Looking at "the usual suspects" (water, shadows, grass/foliage, cloth, hair) we've always checked out as far as gaming benchmarks are concerned, I think we can recognise various tiers of accomplishments.
For [still] water, we've come a long way.
Shadows have improved, but we're clearly not there yet. Flowing water has also been improved, but most games are still faking it instead of actually simulating it.
Grass, cloth and hair are still in the beginning stages and only very few titles have even bothered to make them look really good. Witcher 2 has good grass. Flat grass textures and bush sprites/bitmaps don't really cut it anymore. Alice did some interesting stuff with hair simulation and while clearly "a first step", it's something that stands out and is immediately noticeable.
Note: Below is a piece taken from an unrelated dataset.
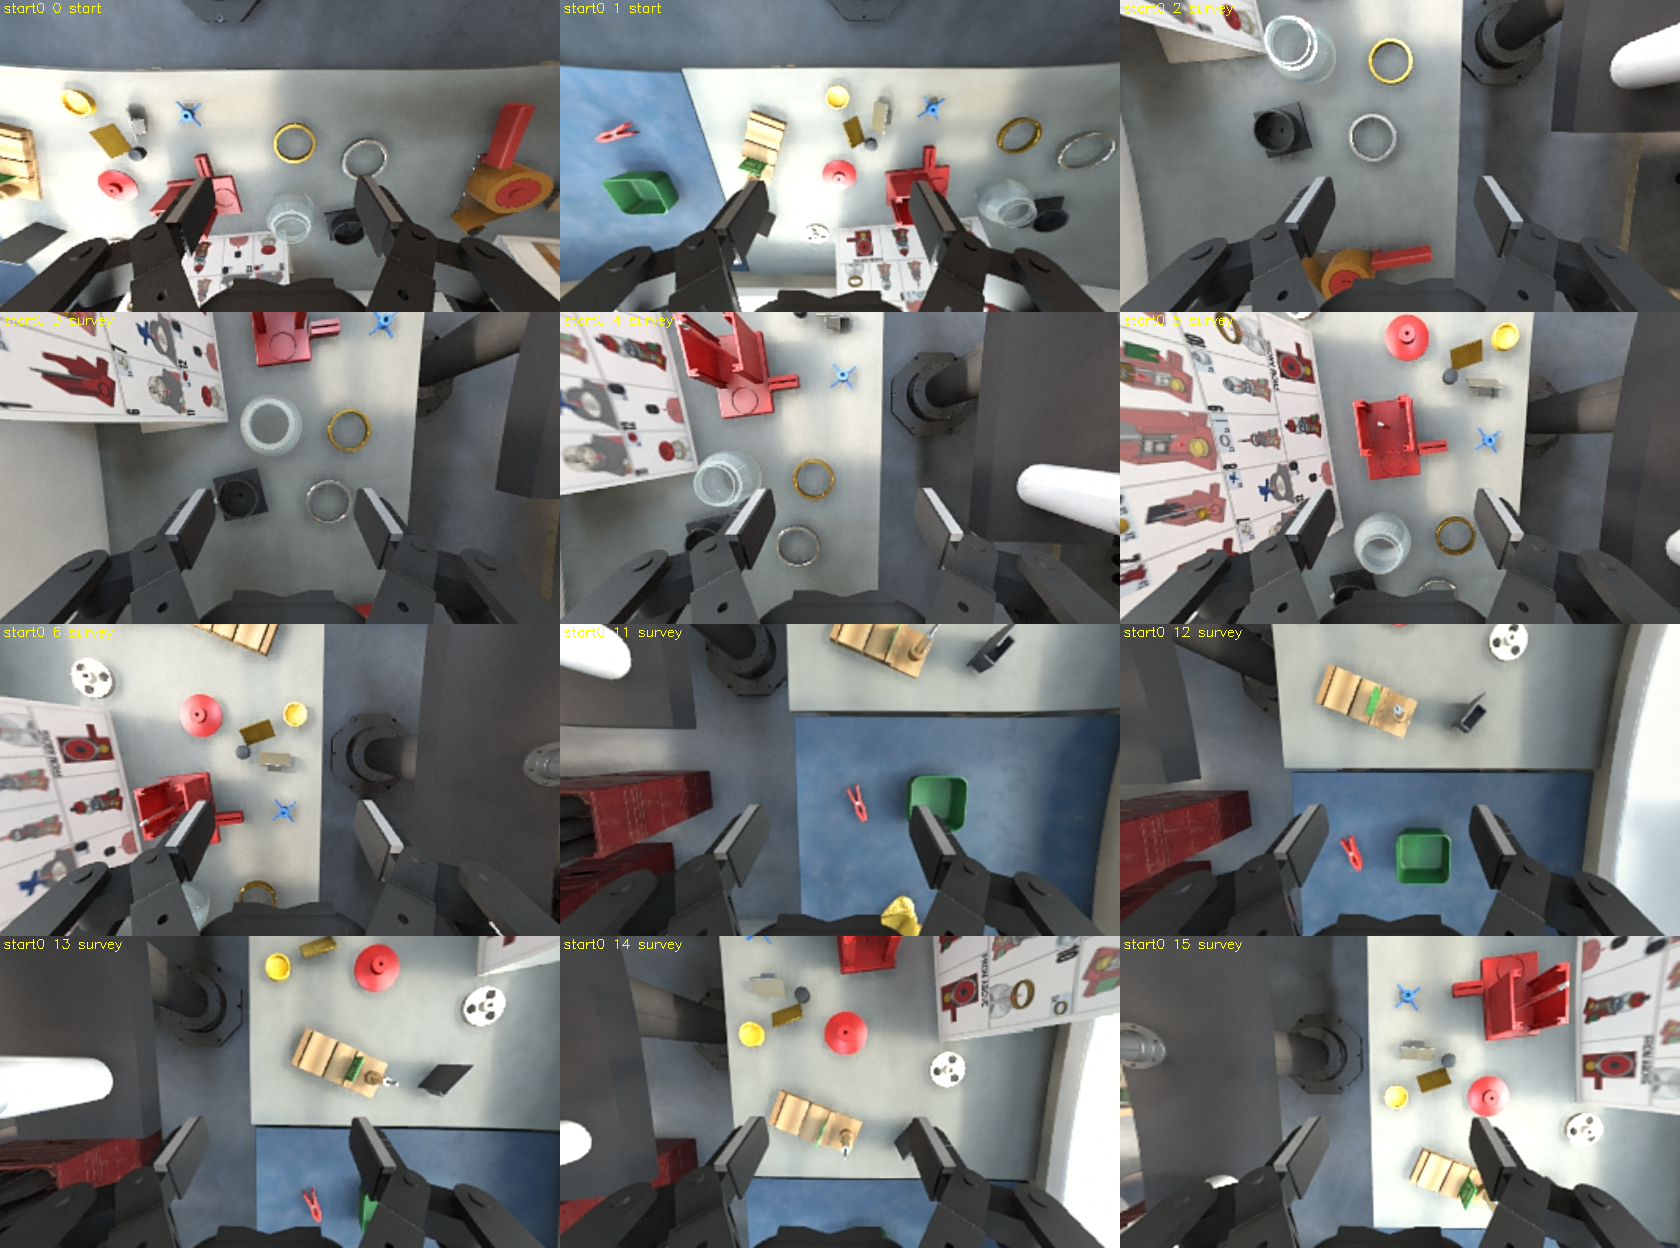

Mirror's Edge (PhysX) does good stuff with cloth, having it actually react to the world, tearing realistically... but we've seen games get one thing right but not bother with the others, always making compromises.
I mean, the tech to solve these individual issues seems to be there, we've all seen the various tech demos that offer convincing hair simulation (nvidia mermaid was 2006 ffs), fluid simulation (tons of demos), and we have seen some games get one element right but not the others... it's definitely a lot of work for effects that seem minor (but actually have huge impact on the immersion and believability of the game world) - and when you have limited (and at this point, frankly, outdated) resources available as is the case for the current consoles, it's no wonder that people can still be disappointed with the state of these things today.
That said and going by their previous work... I don't think Bungie of all people will be the ones to solve these.